The purpose of our study was not to compare levels of stigma between older and younger adults. However, on one hand, similar to other studies, it underscores the substantial presence of HIV stigma (47% had a high stigma score) alongside other forms of stigma (including old age, witchcraft accusations, poverty) in the lives of older persons (AIDS 2001; Anderson 1998; Emlet 2006b; Kuteesa et al. 2012; Lavick 1994; Marr 1994). The stigma scores were similar among those with high and low disclosure scores. On the other hand, our study reports relatively high levels of disclosure of HIV-positive status to others (Overall, 55% of respondents had a high disclosure score, meaning they disclosed easily. This finding differs from previous studies that have suggested that older HIV-positive persons have low levels of disclosure (Emlet 2006a; Serovich & Mosack 2003). Nevertheless, it substantiates the theory of stigma and disclosure as a complex social process dependent on several determinants including age and cultural and environmental aspects. It highlights that efforts to alleviate stigma among older persons now or in the future must be context specific.
Conclusions
HIV- and AIDS-related stigma and discrimination are recognised barriers to effective HIV prevention, diagnosis, treatment care and support. They are associated with poor health and psychosocial outcomes and may lead to greater challenges for this underserved population.

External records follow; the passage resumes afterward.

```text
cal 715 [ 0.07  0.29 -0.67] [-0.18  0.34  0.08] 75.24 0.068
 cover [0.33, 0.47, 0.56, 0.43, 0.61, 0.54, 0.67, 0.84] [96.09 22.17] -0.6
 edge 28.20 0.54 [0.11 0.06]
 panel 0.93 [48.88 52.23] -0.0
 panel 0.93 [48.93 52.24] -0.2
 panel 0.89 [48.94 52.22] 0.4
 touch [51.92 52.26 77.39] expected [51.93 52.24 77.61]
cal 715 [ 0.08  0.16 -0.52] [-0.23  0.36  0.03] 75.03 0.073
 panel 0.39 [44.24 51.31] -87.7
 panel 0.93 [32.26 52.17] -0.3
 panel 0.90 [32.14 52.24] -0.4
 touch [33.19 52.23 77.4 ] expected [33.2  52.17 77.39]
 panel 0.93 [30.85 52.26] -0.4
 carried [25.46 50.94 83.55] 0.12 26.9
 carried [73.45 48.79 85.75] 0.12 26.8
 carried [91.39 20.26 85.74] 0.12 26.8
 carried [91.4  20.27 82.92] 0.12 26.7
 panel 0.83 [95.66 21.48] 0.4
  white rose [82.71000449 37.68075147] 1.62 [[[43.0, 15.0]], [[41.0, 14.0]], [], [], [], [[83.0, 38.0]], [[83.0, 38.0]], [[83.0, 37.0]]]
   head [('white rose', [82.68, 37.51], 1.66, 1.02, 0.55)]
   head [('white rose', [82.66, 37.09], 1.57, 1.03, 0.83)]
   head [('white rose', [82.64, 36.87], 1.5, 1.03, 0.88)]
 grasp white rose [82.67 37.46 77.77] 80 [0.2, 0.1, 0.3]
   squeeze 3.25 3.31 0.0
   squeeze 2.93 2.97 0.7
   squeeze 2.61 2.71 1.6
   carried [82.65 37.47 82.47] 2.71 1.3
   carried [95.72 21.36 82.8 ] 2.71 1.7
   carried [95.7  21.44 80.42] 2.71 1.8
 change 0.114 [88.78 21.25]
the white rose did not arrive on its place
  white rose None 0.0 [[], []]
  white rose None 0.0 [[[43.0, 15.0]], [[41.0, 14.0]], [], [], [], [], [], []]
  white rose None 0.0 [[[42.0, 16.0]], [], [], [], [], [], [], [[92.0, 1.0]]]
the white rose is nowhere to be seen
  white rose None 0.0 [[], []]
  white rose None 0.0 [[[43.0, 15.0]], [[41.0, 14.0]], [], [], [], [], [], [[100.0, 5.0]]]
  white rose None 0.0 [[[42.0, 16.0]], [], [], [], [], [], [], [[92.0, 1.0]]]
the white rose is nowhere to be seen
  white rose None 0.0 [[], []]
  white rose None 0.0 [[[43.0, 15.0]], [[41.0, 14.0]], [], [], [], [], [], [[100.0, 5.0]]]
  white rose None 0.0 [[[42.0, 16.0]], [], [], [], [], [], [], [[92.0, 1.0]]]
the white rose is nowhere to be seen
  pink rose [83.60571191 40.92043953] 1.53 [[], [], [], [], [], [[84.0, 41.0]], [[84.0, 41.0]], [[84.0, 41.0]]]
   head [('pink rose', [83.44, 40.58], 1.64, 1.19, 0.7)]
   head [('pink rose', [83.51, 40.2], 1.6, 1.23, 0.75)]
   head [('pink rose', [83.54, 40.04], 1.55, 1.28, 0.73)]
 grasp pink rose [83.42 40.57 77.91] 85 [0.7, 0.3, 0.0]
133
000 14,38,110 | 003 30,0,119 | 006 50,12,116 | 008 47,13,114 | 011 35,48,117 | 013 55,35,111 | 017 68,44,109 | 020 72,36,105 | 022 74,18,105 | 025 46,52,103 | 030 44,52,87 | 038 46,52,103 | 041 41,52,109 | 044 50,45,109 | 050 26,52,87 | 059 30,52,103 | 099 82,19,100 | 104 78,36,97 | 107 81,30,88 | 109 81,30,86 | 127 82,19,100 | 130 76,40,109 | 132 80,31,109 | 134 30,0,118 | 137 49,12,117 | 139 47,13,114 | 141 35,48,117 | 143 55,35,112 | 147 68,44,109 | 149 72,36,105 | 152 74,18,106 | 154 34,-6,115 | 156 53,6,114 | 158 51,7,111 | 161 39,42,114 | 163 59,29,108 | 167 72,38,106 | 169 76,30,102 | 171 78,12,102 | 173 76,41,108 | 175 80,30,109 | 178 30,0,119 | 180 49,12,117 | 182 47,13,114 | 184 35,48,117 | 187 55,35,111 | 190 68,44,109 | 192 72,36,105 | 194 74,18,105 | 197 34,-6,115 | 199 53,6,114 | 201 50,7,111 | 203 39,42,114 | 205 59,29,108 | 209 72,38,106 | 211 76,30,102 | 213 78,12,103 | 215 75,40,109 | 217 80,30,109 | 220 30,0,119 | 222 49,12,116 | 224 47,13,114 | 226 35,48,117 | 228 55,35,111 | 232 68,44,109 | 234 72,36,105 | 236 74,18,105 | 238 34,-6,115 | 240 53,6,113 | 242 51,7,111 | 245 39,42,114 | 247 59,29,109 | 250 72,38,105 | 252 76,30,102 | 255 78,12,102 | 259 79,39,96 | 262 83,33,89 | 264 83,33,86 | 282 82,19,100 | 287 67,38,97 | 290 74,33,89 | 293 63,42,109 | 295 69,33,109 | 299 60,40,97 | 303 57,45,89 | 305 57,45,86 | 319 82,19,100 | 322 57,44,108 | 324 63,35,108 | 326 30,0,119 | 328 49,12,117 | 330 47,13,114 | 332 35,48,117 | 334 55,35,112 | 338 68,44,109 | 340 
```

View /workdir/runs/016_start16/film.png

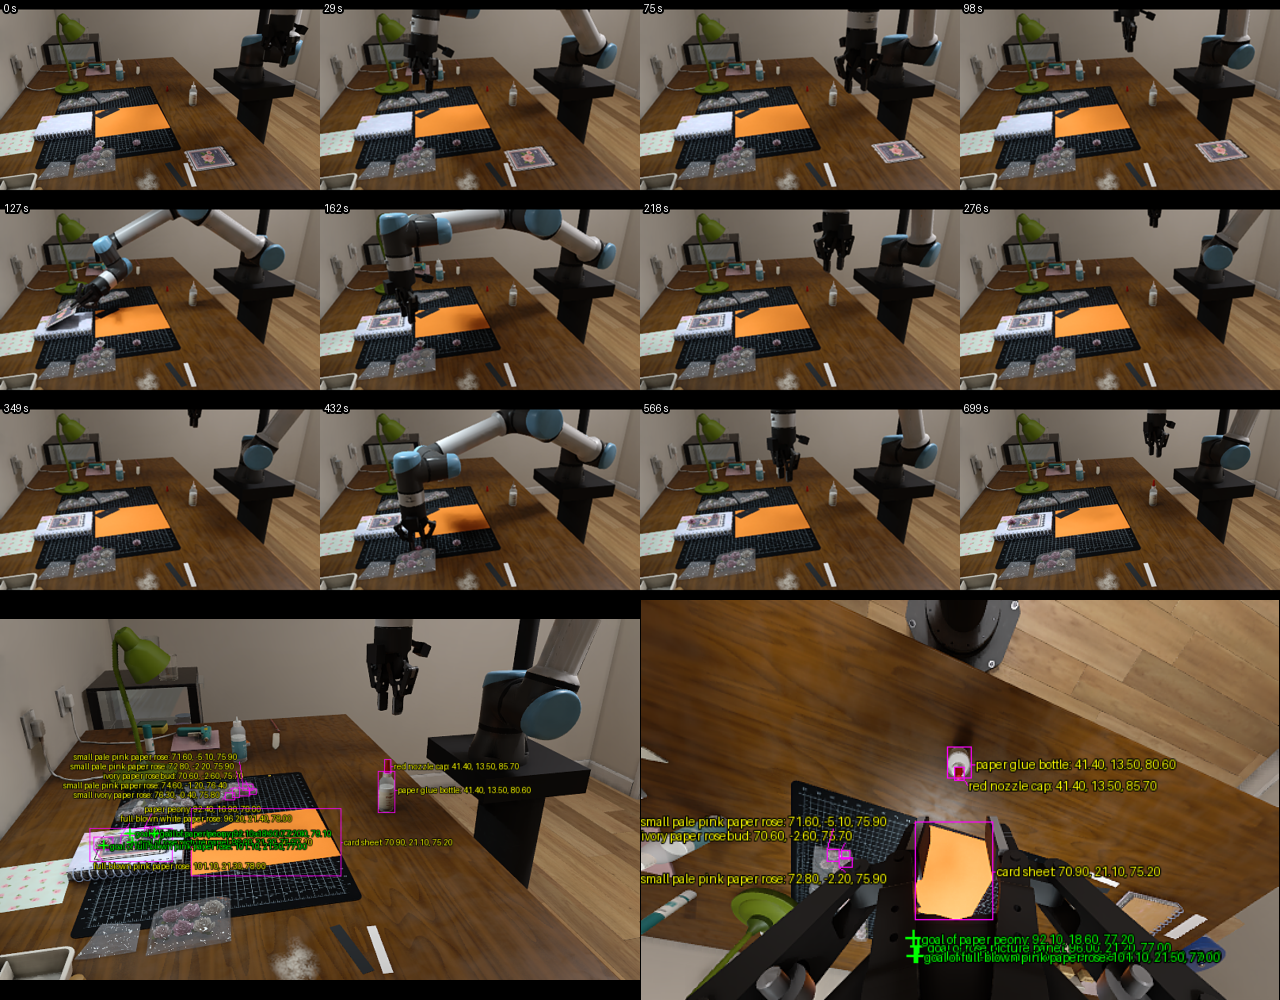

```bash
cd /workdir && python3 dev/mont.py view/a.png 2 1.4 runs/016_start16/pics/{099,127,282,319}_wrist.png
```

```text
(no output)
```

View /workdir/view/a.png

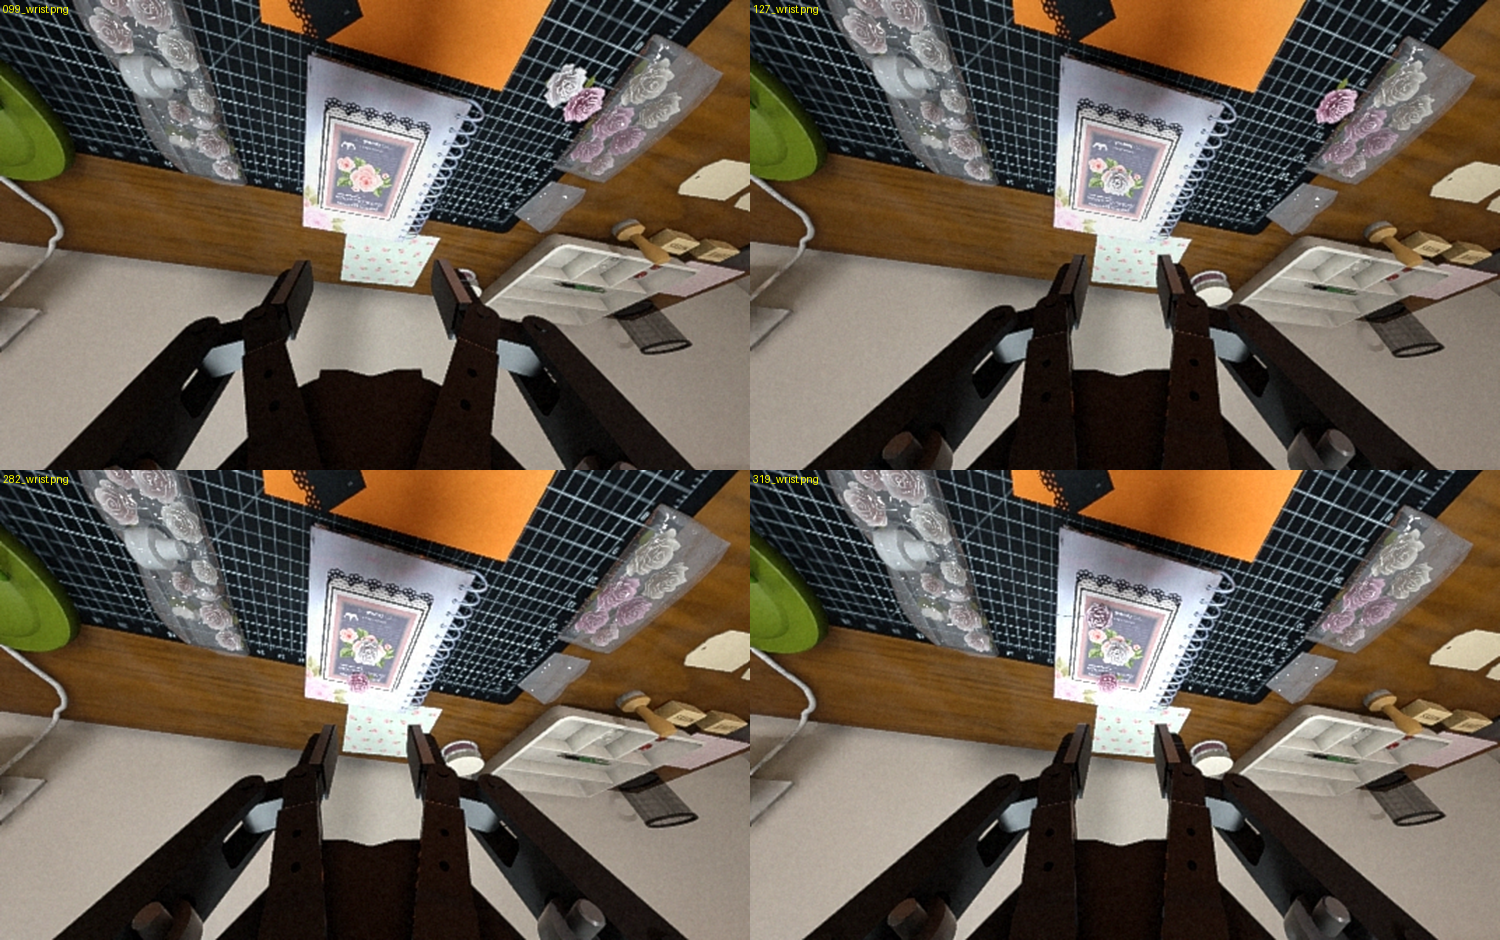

The in-depth analysis in this paper demonstrates the importance of context for understanding the different forms of HIV-related stigma among older people in general and, related to our findings, among those who are living with HIV. The health and psychological wellbeing of many older people in Uganda are intimately affected by the different forms of stigma including old age albeit in different ways and to varying extents.
Because stigma does not have a constant presence, throughout the trajectory of the illness, when caring for HIV-positive older persons, healthcare providers and family members need to be aware of the impact that stigma and discrimination may have on psychosocial wellbeing. Our findings speak to the need for continued education of the general public about HIV/AIDS to prevent the discrimination that older vulnerable adults may face. Furthermore, it is worth noting that it is crucial to include HIV-positive older people in developing interventions (effective prevention and treatment programmes) to address social stigma at community, district and national levels. Their voices need to be heard in order to change society's attitudes about older peoples' sexuality and HIV-positive status.
Acknowledgements
This research was funded by Brown International Advanced Research Institutes (BIARI) at Brown University, USA, WHO, CORDAID and MRC/UVRI. We are grateful for the support and advice of Mark Lurie. Special thanks to the entire qualitative and quantitative study teams for their work. We heartily thank the respondents for sharing with us their time and information.